Both John and Molly had just about given up trying to convince Harry that the baby's gender was still a genuine mystery to them. John, who was in the kitchen tidying up after a late breakfast, was also about to remind her that they'd already decided on a girl's name months before when the front door clinked and then opened with a heavy thud.

"Good morning, Sherlock," John greeted him without even turning around. Nobody else, absolutely nobody else in the world, made that kind of noisy dramatic entrance when he was in a mood. As Sherlock entered the kitchen, though, John did a double-take.

"Oh, for God's sake," he blurted out. "Are you trying to give yourself heat stroke?"

Sherlock, still dressed in his usual black suit and silk shirt, ignored this. He went to the sink, filled a glass of water, and then dumped the contents over his hair, shaking it out like a terrier. "I'm fine," he announced.

John, with a heavy sigh, went to the laundry for the mop. "Just heard on the radio that it's hit thirty already," he commented over his shoulder. "How's Mrs. Hudson coping in this?"

"Sheltering at the library."

"Should have gone with her."

"I did, yesterday." Sherlock ignored the implications of John's remark. "Half the children in London were there, shrieking and getting their grubby hands all over everything."

"So I take it that's a 'no' on the regular babysitting job on offer, then. What about Smudge?"

"Smudge is the cat, John."

"Not what I asked."

Sherlock's response was a withering glance. He filled the glass from the tap again and made his way into the living room, stopping in the doorway.

"Hi, Sherlock," Molly greeted him. She was still clicking away at the laptop.

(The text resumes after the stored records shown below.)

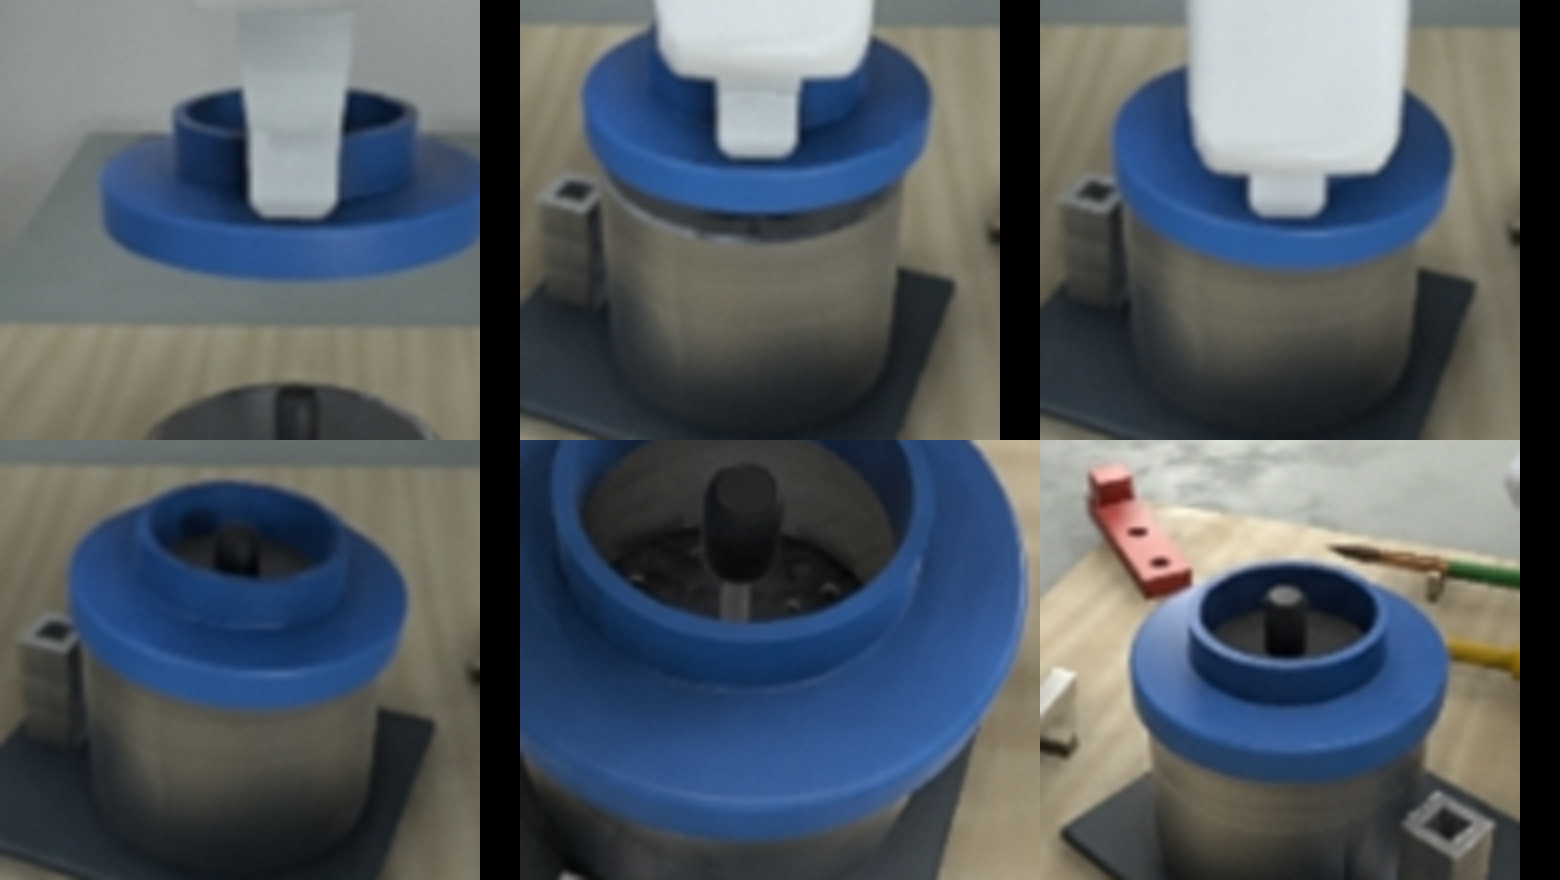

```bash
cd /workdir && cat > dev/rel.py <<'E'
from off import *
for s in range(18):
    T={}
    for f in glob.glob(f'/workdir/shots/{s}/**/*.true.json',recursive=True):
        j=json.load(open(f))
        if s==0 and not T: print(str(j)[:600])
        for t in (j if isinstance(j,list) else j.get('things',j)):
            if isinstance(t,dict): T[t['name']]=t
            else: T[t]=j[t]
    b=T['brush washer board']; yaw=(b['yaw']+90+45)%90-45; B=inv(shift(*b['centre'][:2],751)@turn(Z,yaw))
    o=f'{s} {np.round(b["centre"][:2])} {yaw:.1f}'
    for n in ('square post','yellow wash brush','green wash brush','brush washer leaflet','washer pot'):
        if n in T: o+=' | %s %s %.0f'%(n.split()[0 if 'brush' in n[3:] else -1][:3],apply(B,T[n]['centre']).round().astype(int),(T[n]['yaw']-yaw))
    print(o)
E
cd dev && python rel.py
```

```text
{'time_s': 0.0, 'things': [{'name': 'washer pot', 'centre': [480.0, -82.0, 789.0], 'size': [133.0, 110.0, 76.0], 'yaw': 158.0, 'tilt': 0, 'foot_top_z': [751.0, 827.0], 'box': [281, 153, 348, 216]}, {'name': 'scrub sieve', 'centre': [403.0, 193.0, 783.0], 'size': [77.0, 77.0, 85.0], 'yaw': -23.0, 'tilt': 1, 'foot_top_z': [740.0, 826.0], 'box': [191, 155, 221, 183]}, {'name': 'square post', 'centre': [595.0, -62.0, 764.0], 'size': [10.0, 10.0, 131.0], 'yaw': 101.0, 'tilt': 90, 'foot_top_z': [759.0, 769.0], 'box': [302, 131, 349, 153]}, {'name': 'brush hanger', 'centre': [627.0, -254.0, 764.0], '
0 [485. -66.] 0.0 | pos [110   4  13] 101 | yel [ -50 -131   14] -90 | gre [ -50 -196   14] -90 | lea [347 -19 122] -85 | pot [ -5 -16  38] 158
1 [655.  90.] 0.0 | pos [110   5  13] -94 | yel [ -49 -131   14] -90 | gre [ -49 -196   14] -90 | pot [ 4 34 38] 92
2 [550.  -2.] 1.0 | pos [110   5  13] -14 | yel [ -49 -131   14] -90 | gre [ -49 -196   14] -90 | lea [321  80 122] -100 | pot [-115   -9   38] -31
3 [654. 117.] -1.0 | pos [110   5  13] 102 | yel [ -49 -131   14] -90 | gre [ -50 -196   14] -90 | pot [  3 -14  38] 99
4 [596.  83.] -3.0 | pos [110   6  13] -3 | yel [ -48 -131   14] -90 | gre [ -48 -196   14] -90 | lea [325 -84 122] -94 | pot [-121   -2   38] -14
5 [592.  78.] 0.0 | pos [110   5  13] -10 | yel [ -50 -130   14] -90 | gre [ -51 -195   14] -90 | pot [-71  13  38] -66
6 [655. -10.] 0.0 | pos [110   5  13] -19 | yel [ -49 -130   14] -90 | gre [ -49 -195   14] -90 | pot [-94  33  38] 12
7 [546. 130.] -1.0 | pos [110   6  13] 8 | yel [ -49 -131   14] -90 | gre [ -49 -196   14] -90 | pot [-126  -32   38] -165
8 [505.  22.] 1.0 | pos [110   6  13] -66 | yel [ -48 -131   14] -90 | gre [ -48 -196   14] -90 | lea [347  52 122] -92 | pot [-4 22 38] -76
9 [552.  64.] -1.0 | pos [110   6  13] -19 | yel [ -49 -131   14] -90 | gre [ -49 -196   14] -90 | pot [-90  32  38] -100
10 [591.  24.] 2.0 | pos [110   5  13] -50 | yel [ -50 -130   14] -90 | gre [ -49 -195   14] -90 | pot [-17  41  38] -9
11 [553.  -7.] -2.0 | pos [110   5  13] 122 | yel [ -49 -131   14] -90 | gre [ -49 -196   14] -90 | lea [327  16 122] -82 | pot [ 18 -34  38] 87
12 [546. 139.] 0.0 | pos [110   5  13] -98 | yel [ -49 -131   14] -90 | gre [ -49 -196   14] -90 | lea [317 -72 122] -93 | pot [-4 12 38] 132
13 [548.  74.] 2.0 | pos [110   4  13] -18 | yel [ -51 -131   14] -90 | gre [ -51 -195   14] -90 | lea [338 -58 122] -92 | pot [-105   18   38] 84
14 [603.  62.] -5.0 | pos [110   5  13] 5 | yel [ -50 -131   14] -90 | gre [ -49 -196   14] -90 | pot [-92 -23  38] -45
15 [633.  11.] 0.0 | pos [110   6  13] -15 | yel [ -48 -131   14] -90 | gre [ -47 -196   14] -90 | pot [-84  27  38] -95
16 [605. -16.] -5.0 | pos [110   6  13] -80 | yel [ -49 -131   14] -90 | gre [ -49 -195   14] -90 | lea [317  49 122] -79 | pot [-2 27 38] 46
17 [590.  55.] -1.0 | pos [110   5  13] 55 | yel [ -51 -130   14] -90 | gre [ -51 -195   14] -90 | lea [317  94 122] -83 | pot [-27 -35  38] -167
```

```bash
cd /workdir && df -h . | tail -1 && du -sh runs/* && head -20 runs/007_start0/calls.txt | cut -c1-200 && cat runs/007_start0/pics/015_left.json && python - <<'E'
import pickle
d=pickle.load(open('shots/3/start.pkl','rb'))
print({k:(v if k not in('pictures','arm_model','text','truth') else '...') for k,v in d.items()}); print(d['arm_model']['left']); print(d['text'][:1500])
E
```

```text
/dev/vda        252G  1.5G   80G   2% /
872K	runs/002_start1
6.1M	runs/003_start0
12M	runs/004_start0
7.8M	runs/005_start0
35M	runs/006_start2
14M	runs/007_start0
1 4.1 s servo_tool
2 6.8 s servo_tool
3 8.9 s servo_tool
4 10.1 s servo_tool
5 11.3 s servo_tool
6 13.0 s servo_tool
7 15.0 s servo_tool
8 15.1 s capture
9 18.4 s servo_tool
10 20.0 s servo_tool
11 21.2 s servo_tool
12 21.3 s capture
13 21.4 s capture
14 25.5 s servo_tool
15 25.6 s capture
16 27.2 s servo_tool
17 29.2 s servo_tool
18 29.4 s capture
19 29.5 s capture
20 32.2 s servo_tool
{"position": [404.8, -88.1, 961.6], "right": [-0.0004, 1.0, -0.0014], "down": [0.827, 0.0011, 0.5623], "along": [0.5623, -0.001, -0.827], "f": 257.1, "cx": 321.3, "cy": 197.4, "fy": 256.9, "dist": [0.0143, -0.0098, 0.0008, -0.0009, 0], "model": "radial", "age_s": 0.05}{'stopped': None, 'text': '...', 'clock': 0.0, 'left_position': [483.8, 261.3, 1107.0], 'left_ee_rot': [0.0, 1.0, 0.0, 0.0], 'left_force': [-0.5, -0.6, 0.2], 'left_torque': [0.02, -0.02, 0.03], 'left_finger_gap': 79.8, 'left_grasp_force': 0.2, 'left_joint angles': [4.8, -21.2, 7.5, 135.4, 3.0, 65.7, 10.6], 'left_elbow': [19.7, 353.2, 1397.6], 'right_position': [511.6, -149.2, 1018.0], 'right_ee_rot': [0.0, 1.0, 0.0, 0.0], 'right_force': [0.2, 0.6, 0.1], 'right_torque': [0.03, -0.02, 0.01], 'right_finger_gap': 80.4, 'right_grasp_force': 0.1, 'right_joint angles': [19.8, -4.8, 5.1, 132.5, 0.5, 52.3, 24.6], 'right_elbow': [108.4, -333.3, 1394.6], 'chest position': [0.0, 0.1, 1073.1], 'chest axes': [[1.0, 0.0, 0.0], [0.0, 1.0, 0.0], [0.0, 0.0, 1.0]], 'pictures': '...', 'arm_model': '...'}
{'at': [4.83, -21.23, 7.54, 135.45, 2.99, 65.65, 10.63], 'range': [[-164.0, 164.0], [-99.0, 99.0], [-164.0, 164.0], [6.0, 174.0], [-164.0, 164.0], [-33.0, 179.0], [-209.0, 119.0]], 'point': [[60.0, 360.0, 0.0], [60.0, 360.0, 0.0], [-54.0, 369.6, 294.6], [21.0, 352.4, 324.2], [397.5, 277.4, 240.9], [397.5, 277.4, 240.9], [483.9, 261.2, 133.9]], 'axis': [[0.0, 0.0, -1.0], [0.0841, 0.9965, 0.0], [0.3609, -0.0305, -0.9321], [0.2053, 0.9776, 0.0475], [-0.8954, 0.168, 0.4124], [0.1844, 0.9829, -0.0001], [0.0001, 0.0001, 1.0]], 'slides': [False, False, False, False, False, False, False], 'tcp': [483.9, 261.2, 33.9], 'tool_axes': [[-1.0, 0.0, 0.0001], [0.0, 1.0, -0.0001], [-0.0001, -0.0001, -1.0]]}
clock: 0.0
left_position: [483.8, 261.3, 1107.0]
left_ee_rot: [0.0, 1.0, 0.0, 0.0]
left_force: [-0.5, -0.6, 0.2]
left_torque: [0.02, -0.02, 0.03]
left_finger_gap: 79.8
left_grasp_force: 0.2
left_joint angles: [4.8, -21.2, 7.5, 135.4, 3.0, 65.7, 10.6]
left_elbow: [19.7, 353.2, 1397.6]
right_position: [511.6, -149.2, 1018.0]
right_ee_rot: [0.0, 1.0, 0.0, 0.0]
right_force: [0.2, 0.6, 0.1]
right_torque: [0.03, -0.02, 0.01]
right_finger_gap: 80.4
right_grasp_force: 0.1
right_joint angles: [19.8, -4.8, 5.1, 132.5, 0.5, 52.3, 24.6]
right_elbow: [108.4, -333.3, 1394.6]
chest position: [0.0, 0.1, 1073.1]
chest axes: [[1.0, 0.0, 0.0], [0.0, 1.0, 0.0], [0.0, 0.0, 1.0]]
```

"Molly," he said, in tones that were clearly meant to sound pleasant. "You're looking very -"

He stopped. John, who had just come in and was trying not to trip over his sister on the way over to his armchair, gave him a brief warning glance. Sitting down, he could practically see Sherlock mentally conjuring up assorted adjectives and then striking them out, one by one.

"You're looking well," he finally said with effort, glancing briefly at John.

"Thank you," was the listless response. "I am."

This had been a new progression over the past few weeks - Molly and Sherlock could now sit in the living room together and have an awkward-but-civilised conversation. This embarrassing courtesy over, Sherlock turned his attention to Harry instead.

"Harriet." He knew it grated on Harry's nerves to be addressed by her real name. She was still sprawled on the floor, like one of the cats; lazily, she rolled over and looked at him.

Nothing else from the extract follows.